This is the first in a series of reports on the development of the second Gathering.
In December 2011, more than 200 area artists were involved in staging and performing A Gathering: The Dallas Arts Community Reflects on 30 Years of AIDS, perhaps the largest, single, cross-cultural collaboration ever staged locally. It involved volunteer dancers, musicians, singers, actors, video artists and choreographers in an AIDS awareness benefit at the Winspear Opera House to mark the 30 years we’ve lived under the pandemic. And the people who brought together the dozen local arts groups for a single evening did it all — writing, coordinating, directing, rehearsing, re-writing — in less than four months.
Now they want to do it again this fall. But do it a little differently.

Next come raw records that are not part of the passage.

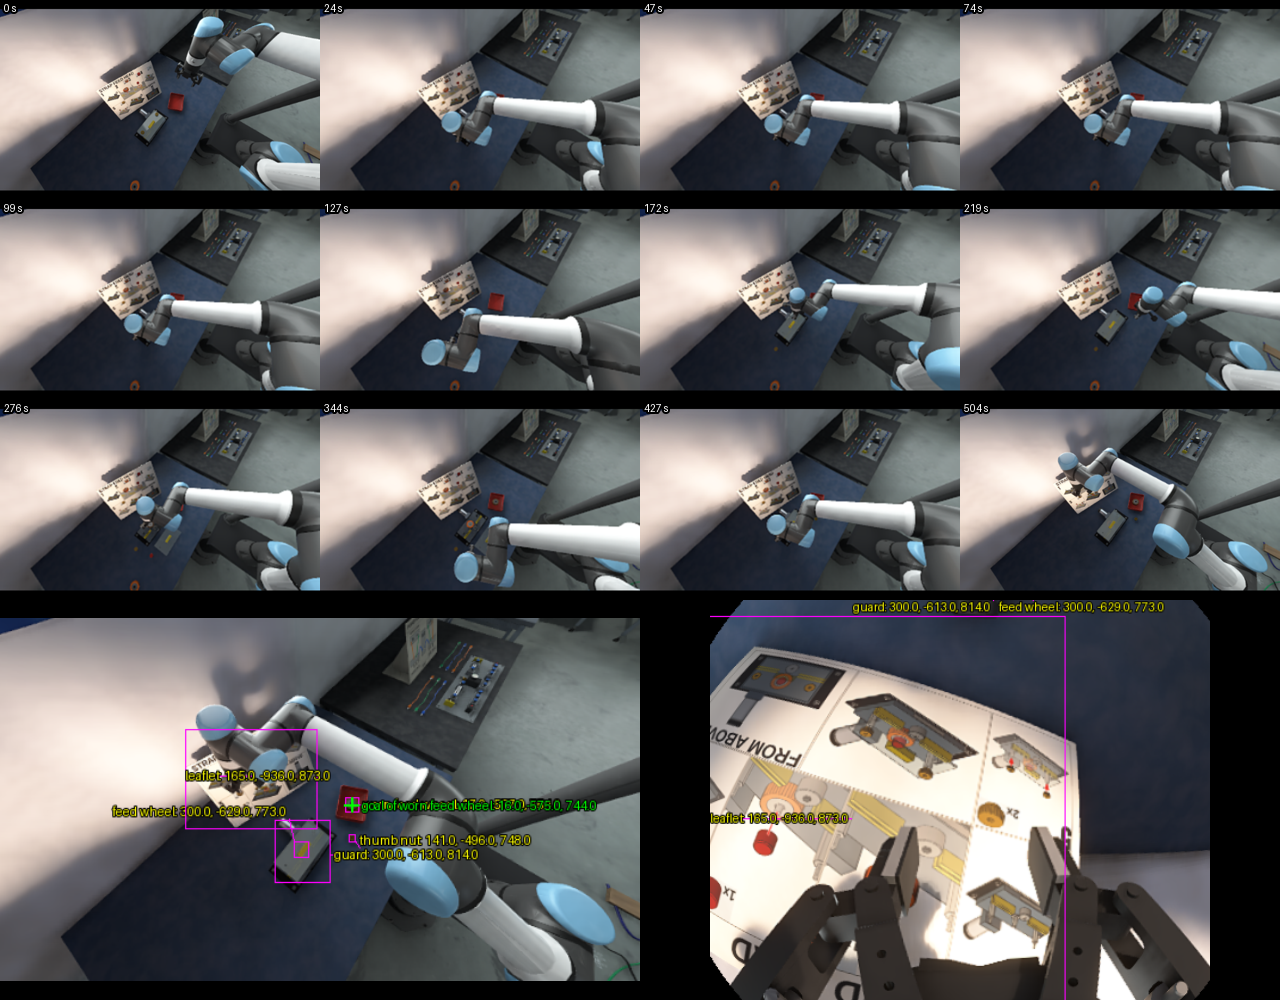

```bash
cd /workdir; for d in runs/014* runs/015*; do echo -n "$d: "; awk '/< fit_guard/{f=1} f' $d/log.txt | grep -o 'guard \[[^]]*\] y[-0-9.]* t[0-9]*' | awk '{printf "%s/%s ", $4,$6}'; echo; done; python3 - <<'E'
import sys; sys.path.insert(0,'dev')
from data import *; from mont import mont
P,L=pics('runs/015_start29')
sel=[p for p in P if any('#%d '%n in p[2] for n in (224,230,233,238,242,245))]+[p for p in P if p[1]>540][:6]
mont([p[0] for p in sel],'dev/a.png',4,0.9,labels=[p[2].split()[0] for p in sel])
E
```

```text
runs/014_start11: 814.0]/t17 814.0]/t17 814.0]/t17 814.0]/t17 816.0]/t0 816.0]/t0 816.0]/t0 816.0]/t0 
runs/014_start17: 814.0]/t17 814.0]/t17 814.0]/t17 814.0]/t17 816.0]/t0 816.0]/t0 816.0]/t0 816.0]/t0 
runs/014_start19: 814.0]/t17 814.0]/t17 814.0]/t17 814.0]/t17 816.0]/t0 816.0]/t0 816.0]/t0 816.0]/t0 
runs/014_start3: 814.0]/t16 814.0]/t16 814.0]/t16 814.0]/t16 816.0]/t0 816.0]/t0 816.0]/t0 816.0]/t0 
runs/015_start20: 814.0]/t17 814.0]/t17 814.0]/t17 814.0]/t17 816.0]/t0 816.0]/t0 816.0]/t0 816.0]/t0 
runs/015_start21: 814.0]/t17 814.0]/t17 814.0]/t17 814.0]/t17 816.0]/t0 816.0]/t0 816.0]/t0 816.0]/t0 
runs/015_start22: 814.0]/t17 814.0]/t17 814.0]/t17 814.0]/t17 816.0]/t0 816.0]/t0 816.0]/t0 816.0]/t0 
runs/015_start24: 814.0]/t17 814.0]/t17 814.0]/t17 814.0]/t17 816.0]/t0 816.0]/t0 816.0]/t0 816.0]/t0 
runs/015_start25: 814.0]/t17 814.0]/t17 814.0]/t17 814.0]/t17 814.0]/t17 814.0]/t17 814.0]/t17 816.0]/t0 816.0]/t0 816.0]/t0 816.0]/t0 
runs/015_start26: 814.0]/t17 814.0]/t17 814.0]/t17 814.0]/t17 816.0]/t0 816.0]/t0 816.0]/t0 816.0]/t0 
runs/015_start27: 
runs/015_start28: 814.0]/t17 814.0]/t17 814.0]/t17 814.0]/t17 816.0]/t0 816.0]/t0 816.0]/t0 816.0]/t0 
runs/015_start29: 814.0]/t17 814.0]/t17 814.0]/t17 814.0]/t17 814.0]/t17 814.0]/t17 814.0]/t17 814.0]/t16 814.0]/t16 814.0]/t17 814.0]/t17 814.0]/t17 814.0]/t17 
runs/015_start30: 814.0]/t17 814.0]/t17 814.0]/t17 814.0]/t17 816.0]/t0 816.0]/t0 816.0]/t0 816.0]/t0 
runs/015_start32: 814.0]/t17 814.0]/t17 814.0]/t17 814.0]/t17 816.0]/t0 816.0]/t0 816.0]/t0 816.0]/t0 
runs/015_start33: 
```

For starters, they’ll have more prep time. The producers held their first, high-level, planning session Tuesday night at Charles Santos’ house. A Gathering was the brainchild of Santos, the director of TITAS, the music and dance presenting organization. He had done AIDS benefits before, while in Austin, but A Gathering was his first since moving to Dallas in 2001. He wound up putting his heart and a ton of last-minute effort into it.
Santos conceived the show as something of a “deconstructed musical” or “concert musical,” with songs and dances, no sets or staging, but with a loose ‘emotional arc’ pushing things along from loss and grief to eventual hope and community action. The show would focus on Dallas-area history, people, losses, artists, and organizations. It benefited the local, non-profit care organizations in a four-way split: AIDS Arms, AIDS Interfaith Network, AIDS Services of Dallas and Resource Center Dallas.
But in the end, A Gathering didn’t gather the audience it could: the Winspear was not even half full. Santos and Chris Heinbaugh, AT&T Performing Arts Center’s external affairs vice president, figure that’s because a) it was a first-time event, people didn’t really know what it was, what to expect and b) because of that, the groups involved didn’t really promote it the way they could have, certainly not the way they might have pushed a regular, annual fundraiser. Santos says that one group leader, after being blown away by the show, even called him and apologized for not doing more.
“He saw it was that good, that moving,” Santos says.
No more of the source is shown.